Tech confronts impact of coronavirus

Major American tech companies are facing a new challenge as they grapple with the outbreak of the coronavirus in China.

In recent days, tech companies have closed stores and offices, restricted executives and workers from traveling to the country and warned about the potential effects on their supply chains.

The pneumonia-like disease has infected at least 17,000 people and has led to 300 deaths, all but one of which have been in China. The rapid spread of the disease has already had economic repercussions in China, where stocks dropped 8 percent Monday after markets reopened for the first trading session since Jan. 23.

Experts have warned that the outbreak in the world’s most populous country and an economic superpower could threaten global growth this year.

But the effects could be particularly felt by the U.S. tech industry, which has depended on China both as a major market for its goods and as a critical supplier of components for a number of consumer products.
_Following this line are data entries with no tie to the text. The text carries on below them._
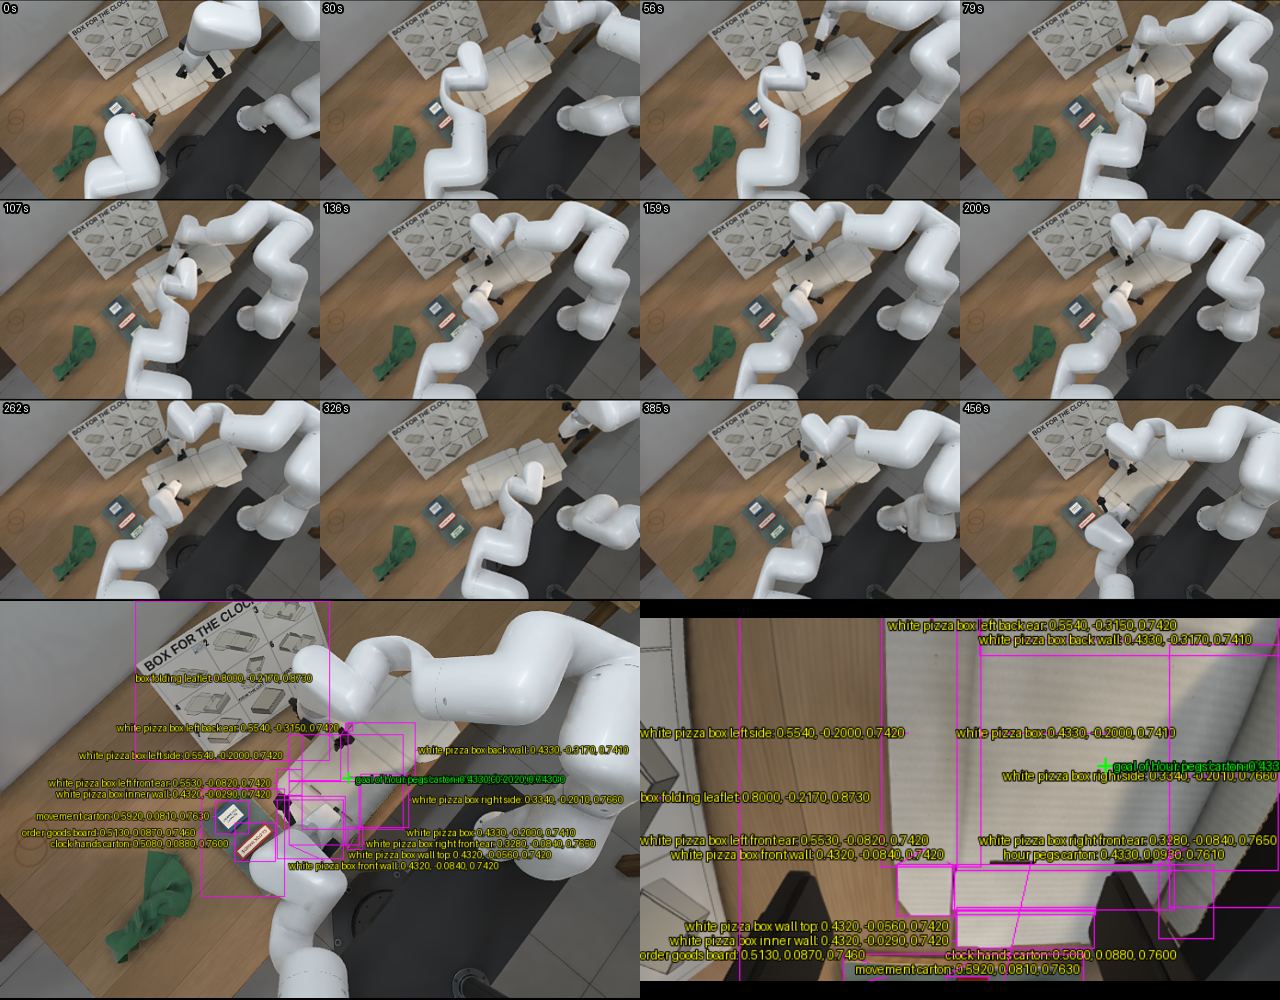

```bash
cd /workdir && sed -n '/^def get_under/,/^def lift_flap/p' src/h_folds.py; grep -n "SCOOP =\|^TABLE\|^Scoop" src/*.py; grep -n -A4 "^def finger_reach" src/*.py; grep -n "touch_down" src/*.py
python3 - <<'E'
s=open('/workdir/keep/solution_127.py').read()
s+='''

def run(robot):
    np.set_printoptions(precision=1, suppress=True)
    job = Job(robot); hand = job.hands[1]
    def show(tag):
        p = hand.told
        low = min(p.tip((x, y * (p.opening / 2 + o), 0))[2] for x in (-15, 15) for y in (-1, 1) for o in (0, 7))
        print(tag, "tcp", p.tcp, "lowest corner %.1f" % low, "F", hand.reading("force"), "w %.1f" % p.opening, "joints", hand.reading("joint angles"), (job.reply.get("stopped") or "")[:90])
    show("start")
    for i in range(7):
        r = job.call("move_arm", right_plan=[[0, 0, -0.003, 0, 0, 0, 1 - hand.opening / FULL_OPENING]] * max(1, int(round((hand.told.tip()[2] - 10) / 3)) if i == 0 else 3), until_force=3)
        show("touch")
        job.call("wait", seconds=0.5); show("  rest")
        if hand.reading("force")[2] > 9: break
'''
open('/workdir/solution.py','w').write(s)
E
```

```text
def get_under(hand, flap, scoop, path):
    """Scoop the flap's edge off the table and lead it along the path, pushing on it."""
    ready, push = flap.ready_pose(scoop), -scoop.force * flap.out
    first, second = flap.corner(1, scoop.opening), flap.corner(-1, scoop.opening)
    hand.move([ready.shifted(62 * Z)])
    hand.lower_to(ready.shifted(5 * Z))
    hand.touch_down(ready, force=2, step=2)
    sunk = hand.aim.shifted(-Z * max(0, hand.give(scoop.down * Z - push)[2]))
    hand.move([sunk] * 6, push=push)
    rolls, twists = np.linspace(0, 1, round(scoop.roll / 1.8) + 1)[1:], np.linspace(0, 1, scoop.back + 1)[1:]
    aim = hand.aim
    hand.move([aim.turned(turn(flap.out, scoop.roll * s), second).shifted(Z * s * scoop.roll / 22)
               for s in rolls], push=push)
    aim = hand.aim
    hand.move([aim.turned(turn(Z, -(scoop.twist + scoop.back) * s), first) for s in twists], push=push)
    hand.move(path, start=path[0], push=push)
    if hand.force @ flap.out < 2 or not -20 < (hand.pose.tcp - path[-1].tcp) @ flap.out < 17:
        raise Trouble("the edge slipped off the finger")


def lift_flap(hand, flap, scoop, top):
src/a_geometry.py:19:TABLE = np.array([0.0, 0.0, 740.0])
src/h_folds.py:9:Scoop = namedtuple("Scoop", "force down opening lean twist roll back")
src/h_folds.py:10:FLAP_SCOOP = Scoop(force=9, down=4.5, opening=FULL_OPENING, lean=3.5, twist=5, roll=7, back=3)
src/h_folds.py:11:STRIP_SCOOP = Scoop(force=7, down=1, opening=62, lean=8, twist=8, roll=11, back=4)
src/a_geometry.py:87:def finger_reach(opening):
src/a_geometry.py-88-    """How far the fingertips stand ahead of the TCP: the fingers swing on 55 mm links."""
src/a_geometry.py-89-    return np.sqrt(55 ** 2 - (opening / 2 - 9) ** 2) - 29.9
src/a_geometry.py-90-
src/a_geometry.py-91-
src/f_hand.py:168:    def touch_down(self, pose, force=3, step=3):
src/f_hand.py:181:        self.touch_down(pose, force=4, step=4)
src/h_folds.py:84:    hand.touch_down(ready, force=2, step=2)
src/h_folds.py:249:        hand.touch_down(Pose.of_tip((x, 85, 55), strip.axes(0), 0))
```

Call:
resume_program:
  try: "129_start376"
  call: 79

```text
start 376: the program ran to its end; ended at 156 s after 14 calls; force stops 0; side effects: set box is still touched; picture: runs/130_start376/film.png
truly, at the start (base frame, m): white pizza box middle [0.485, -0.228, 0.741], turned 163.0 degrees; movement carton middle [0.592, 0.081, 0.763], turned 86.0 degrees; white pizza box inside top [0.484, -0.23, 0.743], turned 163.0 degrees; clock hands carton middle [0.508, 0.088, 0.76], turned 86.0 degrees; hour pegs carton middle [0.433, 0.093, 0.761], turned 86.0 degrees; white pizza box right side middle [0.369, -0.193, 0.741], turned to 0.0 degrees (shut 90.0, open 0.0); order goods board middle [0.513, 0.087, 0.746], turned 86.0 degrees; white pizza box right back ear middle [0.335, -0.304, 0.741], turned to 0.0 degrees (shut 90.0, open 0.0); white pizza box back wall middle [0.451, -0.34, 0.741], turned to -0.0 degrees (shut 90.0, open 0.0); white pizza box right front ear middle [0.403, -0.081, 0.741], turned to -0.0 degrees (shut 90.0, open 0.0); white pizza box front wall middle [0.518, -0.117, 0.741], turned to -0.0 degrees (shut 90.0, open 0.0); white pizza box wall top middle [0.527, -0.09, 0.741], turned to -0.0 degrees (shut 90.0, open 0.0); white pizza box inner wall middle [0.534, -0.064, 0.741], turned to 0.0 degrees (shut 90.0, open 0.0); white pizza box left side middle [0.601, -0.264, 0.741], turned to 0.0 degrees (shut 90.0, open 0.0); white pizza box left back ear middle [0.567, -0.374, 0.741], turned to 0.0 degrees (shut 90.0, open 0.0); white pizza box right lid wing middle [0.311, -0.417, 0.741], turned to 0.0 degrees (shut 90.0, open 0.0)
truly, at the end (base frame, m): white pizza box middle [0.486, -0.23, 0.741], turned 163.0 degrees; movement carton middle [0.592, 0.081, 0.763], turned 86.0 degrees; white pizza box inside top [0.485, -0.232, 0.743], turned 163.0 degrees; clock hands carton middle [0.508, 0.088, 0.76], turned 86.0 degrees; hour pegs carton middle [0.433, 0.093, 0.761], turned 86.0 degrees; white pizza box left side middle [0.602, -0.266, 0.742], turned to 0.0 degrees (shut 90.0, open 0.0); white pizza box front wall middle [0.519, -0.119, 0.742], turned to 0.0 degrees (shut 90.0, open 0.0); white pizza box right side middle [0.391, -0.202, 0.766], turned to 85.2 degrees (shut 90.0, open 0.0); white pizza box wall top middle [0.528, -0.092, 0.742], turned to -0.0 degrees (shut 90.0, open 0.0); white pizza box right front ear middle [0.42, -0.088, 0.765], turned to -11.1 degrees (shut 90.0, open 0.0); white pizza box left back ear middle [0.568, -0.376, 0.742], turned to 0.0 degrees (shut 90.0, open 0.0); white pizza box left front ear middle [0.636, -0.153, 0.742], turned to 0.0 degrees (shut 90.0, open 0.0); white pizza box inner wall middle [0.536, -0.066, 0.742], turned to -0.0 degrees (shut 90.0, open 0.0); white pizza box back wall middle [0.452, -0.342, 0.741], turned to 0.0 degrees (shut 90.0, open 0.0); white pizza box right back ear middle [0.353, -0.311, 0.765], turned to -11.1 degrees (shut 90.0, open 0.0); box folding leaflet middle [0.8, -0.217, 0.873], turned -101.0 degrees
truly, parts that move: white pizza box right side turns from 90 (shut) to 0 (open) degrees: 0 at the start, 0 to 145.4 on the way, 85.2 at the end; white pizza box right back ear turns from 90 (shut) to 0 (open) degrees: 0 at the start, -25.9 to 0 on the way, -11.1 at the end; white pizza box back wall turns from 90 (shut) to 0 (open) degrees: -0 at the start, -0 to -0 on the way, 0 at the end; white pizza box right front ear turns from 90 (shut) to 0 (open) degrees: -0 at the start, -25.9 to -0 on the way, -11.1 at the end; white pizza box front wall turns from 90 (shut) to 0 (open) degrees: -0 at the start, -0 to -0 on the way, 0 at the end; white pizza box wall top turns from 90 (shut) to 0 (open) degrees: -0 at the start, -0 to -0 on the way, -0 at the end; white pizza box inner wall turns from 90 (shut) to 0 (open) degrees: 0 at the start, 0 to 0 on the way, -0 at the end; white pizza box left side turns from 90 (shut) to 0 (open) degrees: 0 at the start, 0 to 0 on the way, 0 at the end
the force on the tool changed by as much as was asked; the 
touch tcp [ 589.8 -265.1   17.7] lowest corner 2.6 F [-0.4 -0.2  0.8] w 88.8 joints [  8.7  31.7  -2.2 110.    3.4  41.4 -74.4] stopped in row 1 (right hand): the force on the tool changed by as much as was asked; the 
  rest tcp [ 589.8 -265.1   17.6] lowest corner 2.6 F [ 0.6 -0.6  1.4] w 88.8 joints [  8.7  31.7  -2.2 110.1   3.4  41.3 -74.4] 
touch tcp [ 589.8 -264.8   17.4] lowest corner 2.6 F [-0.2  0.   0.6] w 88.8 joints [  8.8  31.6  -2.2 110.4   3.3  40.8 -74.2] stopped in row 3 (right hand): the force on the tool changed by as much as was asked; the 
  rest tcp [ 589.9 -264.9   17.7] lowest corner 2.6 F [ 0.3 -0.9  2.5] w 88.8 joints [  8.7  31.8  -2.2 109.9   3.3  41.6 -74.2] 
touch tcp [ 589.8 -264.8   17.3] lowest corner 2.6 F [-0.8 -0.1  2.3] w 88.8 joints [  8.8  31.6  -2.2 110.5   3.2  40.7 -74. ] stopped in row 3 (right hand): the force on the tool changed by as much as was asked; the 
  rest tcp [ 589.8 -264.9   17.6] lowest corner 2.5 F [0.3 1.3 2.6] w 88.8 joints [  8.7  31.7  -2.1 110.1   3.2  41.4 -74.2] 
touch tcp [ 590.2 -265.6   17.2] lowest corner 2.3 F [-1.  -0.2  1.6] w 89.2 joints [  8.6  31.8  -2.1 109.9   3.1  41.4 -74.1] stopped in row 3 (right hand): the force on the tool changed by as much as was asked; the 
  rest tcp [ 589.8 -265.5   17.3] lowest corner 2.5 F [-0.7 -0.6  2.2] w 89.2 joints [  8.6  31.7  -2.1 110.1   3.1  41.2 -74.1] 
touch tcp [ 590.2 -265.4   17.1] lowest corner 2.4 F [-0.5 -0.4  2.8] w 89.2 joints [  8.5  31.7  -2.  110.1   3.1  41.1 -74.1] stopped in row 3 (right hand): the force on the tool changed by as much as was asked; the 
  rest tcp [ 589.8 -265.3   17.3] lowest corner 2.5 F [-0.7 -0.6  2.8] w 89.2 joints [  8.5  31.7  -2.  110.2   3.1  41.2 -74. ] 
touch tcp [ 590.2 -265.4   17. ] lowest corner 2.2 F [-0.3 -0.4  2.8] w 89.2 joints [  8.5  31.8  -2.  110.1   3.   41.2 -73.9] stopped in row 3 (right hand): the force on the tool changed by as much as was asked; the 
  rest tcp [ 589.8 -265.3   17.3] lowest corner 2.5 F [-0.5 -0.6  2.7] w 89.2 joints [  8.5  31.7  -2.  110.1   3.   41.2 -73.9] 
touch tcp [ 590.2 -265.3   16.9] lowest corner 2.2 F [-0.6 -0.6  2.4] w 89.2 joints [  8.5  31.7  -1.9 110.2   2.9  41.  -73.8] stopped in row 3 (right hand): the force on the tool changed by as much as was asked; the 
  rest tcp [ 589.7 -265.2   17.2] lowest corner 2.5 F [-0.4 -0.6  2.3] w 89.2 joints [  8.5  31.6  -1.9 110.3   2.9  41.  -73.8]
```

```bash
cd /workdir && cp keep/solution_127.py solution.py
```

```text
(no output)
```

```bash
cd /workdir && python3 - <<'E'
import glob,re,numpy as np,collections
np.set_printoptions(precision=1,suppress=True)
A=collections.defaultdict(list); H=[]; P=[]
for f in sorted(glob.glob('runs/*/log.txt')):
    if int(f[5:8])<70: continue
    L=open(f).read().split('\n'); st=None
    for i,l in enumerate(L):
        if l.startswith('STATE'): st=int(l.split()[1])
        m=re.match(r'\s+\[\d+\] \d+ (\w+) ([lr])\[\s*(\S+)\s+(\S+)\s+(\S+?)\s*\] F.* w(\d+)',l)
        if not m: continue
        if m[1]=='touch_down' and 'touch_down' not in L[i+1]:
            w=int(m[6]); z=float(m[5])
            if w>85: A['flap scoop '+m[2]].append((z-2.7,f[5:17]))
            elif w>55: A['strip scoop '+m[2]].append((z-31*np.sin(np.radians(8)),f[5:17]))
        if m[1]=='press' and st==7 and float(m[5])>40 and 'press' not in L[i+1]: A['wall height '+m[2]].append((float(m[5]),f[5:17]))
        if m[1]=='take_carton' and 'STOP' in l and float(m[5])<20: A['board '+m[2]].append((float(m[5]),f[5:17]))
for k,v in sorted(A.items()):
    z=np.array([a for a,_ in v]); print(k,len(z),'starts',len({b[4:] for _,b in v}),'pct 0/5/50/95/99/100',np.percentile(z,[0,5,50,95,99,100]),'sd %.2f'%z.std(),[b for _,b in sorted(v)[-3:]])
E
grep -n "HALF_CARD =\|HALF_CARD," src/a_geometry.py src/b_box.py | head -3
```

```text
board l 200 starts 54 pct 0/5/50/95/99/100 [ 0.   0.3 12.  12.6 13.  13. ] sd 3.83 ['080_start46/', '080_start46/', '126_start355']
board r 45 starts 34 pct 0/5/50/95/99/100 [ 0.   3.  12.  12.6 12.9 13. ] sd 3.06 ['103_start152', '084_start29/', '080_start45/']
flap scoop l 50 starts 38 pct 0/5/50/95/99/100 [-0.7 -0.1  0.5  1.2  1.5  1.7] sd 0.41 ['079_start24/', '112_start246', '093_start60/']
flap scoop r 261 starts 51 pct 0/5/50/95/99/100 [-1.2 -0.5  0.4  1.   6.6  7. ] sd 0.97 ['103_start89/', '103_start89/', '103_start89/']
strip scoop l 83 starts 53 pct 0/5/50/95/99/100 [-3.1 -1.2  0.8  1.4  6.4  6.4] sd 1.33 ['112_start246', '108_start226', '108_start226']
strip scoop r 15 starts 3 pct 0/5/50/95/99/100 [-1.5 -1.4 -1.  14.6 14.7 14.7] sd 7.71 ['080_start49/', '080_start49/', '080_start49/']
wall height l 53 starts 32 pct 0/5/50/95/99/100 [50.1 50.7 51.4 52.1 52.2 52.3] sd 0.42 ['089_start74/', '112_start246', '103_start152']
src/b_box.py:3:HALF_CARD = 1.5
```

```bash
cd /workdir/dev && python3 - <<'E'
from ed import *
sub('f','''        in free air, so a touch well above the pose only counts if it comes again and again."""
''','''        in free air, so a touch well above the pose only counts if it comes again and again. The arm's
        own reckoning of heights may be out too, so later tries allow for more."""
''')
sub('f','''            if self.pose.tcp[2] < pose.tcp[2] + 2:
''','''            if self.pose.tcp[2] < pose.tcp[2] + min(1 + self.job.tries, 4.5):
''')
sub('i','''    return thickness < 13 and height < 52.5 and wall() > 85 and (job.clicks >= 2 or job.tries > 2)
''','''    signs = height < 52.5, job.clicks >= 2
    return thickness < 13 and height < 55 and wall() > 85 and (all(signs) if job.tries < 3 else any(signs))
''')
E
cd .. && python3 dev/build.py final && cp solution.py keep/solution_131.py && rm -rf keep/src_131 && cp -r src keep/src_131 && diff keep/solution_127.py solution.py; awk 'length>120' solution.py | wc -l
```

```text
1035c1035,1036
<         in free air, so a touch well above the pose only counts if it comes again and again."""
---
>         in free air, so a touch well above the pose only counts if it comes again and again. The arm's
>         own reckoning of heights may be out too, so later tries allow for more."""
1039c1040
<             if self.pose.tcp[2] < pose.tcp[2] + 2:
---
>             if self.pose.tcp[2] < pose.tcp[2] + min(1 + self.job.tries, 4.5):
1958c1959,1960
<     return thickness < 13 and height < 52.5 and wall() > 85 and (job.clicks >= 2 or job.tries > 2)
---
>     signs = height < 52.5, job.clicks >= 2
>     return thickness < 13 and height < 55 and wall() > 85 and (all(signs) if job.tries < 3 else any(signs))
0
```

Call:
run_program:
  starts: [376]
Financial analysts at Goldman Sachs on Monday predicted Chinese gross domestic product growth would drop 1.6 percentage points compared to first quarter last year, which they estimate would slow growth 1 percentage point globally over the same period.

Producers of smartphones and other consumer electronics could face steeper hits from the loss of revenue and productivity, according to the firm’s equity research team. Beyond the factories in Wuhan, where the disease originated, manufacturing throughout China could be affected. The outbreak coincided with the Chinese Lunar New Year, which sees millions traveling throughout the country.